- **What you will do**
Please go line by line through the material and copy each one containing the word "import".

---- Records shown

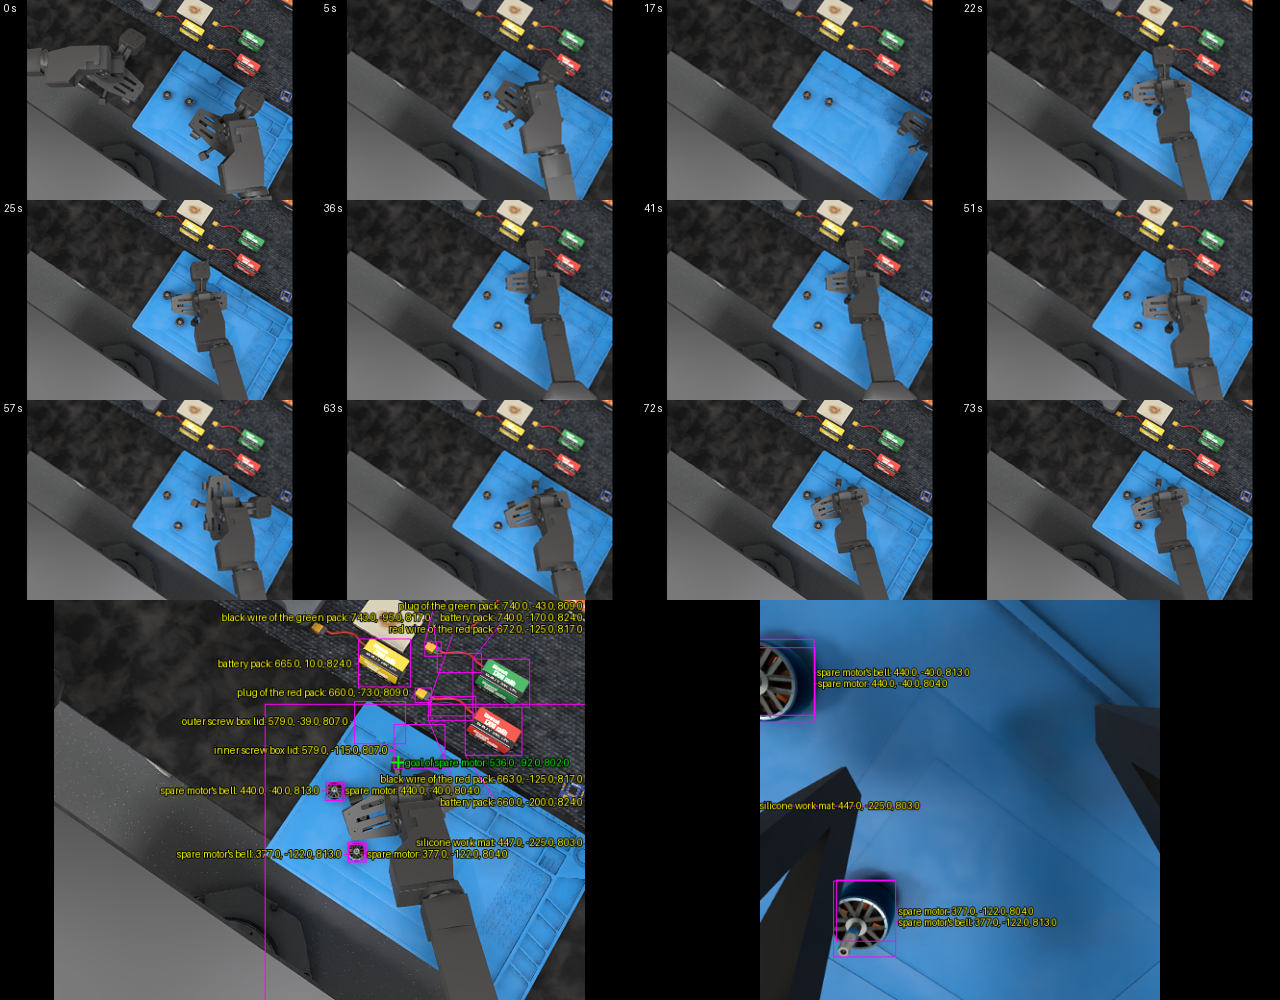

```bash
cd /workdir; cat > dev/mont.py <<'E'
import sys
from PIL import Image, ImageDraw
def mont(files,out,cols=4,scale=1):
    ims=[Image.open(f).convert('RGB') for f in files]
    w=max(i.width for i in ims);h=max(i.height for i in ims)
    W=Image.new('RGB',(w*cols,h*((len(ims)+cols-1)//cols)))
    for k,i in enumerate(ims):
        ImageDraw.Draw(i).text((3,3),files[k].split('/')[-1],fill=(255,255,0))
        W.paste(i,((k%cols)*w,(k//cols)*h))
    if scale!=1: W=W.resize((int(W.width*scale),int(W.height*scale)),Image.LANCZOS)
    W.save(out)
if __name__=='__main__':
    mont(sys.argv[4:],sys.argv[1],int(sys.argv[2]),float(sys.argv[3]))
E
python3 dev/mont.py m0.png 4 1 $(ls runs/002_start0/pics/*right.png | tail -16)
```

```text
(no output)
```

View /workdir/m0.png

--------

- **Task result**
import sys
from PIL import Image, ImageDraw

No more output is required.